La crisi economica in Egitto può cogliersi in un solo dato: nel 2010, anno di inizio della Primavera Araba, arrivavano nel paese più di 21 milioni di turisti. Nell’anno da poco trascorso, di turisti se ne sono visti appena 6,3 milioni e per entrate derivanti dalla vendita di biglietti nei siti archeologici crollate di oltre l’80%, passando da 220 a 38 milioni. I ricavi sono diventati così bassi, che il settore stenta a mantenere i 40.000 occupati, tra tecnici, archeologici e altri collaboratori. I musei restano aperti fino a tardi, mentre il Ministero delle Antichità starebbe ipotizzando l’apertura al pubblico di siti, ad oggi rimasti chiusi.

Ovviamente, non è venuta meno la passione nel mondo per le bellezze storiche e architettoniche dell’Egitto, ma da tempo il paese nordafricano non è percepito come sicuro, tra tensioni interne e attentati terroristici di matrice islamista. (Leggi anche: Crisi Egitto in stile Venezuela)

Svalutazione della lira egiziana fino al 55%

Eppure, nelle ultime settimane è diventato più conveniente che mai sul piano economico prenotare una vacanza in Egitto, dopo che agli inizi di novembre la banca centrale de Il Cairo ha abbandonato il peg tra la lira locale e il dollaro, di fatto dando vita a una svalutazione, che è arrivata fino al 55% e che ancora oggi si aggira al di sopra del 51%. Il cambio con il biglietto verde è passato in due mesi, infatti, da 8,8 a oltre 18, dopo avere oltrepassato persino la soglia di 19.
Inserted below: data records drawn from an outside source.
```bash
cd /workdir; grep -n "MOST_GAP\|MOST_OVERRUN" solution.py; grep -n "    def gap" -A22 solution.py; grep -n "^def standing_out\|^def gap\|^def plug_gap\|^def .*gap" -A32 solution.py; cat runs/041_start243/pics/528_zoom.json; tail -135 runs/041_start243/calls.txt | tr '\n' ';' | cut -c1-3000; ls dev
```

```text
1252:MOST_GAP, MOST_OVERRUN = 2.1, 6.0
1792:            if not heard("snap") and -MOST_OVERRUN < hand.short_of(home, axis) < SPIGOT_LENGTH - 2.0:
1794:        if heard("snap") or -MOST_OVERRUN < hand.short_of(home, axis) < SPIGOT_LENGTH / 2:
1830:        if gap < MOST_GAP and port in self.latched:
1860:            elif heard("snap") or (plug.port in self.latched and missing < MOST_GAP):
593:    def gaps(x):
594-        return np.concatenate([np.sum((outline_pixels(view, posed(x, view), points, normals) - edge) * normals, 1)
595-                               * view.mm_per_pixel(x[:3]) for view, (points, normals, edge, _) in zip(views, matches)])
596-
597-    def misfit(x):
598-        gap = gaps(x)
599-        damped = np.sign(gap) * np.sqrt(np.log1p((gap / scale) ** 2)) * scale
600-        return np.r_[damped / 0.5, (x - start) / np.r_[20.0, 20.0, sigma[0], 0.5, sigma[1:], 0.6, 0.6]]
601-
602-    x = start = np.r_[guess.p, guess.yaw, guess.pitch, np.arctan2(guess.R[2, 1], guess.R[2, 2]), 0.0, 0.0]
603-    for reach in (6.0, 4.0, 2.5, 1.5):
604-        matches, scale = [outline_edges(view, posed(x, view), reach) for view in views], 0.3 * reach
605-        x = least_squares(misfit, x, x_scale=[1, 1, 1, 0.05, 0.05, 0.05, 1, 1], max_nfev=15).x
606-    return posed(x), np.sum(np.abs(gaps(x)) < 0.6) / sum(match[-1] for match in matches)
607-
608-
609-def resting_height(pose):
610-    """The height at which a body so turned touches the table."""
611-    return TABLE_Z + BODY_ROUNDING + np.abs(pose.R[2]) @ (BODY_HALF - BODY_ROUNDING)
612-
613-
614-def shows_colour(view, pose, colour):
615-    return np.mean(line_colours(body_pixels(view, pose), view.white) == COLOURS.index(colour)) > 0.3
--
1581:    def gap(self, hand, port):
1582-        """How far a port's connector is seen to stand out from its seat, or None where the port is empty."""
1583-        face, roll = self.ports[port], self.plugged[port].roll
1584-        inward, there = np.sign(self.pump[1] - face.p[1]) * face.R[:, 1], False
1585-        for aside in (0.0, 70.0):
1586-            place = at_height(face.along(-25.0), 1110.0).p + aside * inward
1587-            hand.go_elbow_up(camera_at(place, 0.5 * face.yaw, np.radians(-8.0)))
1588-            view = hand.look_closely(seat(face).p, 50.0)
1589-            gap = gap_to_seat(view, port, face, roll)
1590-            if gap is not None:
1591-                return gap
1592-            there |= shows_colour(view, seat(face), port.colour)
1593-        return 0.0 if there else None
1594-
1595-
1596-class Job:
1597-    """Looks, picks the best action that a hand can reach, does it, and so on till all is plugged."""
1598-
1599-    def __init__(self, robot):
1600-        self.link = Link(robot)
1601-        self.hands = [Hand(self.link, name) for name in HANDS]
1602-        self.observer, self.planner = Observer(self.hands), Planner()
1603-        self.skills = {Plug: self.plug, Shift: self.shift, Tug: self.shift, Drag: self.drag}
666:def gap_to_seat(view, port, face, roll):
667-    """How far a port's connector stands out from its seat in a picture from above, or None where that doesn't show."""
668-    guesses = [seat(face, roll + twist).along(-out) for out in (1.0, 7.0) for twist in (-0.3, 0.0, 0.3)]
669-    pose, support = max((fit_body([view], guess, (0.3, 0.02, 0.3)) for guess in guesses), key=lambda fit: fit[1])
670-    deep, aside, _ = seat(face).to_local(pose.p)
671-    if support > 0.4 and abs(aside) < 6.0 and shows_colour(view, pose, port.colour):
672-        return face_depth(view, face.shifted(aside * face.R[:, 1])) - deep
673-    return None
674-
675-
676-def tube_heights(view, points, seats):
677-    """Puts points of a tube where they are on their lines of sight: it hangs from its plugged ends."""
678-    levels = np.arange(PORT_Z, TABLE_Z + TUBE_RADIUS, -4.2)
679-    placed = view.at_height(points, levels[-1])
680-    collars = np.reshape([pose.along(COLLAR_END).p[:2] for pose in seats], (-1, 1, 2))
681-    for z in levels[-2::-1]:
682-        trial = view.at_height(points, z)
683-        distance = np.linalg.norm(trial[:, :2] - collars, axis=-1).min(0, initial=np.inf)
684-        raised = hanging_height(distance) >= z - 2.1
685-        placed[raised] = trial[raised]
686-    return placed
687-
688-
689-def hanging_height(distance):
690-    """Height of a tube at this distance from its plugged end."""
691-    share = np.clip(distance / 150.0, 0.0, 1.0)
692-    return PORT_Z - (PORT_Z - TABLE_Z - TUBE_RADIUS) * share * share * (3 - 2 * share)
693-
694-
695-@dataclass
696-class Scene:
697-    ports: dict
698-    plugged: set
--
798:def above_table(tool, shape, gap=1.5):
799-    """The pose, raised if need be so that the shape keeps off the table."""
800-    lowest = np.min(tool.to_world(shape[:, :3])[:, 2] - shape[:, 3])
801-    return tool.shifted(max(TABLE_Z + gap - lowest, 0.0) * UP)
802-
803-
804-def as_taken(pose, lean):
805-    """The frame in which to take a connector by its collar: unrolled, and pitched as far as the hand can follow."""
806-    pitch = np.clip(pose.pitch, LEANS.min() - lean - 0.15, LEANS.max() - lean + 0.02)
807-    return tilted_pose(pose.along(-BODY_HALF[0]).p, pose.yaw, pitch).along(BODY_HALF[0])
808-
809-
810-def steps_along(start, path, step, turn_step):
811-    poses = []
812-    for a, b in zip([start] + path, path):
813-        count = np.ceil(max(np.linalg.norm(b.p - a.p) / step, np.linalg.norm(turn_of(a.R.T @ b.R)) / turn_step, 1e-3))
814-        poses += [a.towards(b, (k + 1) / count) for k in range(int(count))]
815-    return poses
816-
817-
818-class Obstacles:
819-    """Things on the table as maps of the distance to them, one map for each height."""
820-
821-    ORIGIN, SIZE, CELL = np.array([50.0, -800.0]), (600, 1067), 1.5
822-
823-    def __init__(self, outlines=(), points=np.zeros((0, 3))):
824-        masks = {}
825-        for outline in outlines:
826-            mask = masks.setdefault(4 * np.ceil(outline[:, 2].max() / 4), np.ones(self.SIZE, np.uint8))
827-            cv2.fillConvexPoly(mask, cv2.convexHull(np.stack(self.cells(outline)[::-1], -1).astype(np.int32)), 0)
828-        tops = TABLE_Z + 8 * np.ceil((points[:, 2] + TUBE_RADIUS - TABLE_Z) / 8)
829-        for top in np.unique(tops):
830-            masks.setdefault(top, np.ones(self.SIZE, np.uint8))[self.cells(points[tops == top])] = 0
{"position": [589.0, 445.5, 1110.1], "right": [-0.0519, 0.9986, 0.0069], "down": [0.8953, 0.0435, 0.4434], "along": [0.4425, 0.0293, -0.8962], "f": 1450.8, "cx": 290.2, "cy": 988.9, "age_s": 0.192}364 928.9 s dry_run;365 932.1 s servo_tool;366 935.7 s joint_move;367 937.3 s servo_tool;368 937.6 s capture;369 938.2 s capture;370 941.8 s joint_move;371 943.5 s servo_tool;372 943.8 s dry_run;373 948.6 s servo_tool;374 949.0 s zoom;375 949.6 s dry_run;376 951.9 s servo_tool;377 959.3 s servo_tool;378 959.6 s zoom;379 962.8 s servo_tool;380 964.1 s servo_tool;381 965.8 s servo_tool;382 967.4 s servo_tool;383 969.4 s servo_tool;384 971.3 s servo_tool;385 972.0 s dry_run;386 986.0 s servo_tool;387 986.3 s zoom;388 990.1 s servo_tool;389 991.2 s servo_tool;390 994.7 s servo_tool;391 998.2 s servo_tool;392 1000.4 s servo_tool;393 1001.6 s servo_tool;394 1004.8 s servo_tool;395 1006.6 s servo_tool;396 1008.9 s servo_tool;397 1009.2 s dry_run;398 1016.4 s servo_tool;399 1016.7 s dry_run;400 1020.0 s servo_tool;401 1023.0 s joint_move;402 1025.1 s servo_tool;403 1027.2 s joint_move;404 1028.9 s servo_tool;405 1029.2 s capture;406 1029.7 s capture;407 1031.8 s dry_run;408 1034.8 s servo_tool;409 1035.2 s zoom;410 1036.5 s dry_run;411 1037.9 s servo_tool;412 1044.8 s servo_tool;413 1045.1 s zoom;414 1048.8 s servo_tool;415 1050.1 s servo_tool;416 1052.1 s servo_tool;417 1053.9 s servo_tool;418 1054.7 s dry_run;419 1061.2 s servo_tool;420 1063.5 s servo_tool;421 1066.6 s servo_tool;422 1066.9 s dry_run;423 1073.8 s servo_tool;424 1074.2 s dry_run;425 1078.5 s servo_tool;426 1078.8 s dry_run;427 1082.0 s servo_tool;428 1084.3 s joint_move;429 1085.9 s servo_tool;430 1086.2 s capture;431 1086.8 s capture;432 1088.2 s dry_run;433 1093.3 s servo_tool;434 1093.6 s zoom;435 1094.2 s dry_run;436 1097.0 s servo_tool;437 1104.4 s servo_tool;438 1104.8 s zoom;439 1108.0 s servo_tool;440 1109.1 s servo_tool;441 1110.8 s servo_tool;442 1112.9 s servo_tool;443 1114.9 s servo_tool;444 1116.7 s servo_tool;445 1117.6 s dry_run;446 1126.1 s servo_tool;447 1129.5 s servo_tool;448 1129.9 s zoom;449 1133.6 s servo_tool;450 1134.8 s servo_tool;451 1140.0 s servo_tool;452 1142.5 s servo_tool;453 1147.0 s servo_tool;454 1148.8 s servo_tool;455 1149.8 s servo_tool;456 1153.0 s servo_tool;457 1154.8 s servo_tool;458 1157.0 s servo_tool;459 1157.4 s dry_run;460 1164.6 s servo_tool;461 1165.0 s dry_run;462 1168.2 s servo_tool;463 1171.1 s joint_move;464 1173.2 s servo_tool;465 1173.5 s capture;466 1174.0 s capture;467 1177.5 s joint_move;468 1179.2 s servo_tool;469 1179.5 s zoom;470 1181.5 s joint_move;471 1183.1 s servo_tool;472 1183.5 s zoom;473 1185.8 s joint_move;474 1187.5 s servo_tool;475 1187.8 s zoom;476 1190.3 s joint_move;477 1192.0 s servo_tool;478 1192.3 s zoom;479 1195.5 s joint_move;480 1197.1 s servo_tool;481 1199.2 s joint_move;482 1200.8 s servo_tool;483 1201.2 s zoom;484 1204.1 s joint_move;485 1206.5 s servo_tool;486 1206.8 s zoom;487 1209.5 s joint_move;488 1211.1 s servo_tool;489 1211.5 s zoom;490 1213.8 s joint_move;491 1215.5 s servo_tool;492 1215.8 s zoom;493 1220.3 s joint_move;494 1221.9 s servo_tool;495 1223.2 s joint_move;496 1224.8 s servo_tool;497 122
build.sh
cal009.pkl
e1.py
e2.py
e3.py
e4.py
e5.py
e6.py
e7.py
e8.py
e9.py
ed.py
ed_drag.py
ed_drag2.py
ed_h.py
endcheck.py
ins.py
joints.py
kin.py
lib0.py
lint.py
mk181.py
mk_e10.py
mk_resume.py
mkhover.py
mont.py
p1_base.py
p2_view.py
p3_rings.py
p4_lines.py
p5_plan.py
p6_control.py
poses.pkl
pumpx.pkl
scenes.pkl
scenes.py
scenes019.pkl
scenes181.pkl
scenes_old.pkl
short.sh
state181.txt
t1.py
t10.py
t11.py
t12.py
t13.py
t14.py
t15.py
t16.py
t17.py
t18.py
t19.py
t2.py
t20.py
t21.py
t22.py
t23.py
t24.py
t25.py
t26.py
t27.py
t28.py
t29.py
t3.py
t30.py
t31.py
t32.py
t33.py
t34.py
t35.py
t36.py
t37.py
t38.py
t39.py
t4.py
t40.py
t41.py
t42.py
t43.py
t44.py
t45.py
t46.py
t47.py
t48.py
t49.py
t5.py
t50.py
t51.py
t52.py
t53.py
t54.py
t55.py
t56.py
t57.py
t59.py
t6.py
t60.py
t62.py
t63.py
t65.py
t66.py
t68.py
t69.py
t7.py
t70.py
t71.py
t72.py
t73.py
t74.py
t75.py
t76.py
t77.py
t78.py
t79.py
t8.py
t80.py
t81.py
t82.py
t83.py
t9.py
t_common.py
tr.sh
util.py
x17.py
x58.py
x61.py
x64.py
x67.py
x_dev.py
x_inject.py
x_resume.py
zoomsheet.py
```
In altre parole, a parità di prezzi offerti, costerà la metà per uno straniero recarsi in Egitto. Ma qual è l’impatto di questa prima fase della svalutazione sulle vite dei residenti? L’inflazione ha subito un’impennata drastica, salendo dal 13,6% al 19,4%, sostanzialmente accelerando del 50% tendenziale in appena un mese. (Leggi anche: Lira egiziana a -48%, cattive notizie dall’Arabia Saudita)

 

 

 

 

Turismo crollato, economia al palo

In previsione proprio di un’esplosione dei prezzi, il mercato immobiliare sembra essersi fermato.

Chi vende, non si accontenta più di chiedere lo stesso prezzo precedente alla svalutazione, mentre chi acquista non è disposto a pagare di più, non avendo registrato alcun miglioramento sul fronte del proprio reddito, anzi. Pertanto, nessuno vende e nessuno sembra intenzionato a comprare. (Leggi anche: Il crollo della lira egiziana è una dura lezione sui cambi fissi)

Il governo si è posto come obiettivo un tasso di crescita del pil medio del 5% nel biennio 2017-2018, nonché un abbassamento della disoccupazione all’11% entro il giugno 2018 dal 12,6% del settembre scorso. Anche il deficit pubblico dovrebbe scendere dal 12,2% del 2016 al 9,5% entro il prossimo anno fiscale, portando il debito pubblico al 94% del pil e con un target di lungo periodo dell’80%.

La svalutazione della lira egiziana rientra in un piano di misure richieste dal Fondo Monetario Internazionale, in cambio di aiuti per 12 miliardi di dollari. Il problema è che l’economia locale non può più fare affidamento sul turismo, che aveva rappresentato fino a qualche tempo fa una delle fonti principali di sostentamento della popolazione e di ingresso di valuta pesante. La minaccia terroristica ha creato il deserto di stranieri in tutta l’area e la strage di Istanbul di Capodanno non fa che peggiorare le prospettive anche per la stagione in arrivo.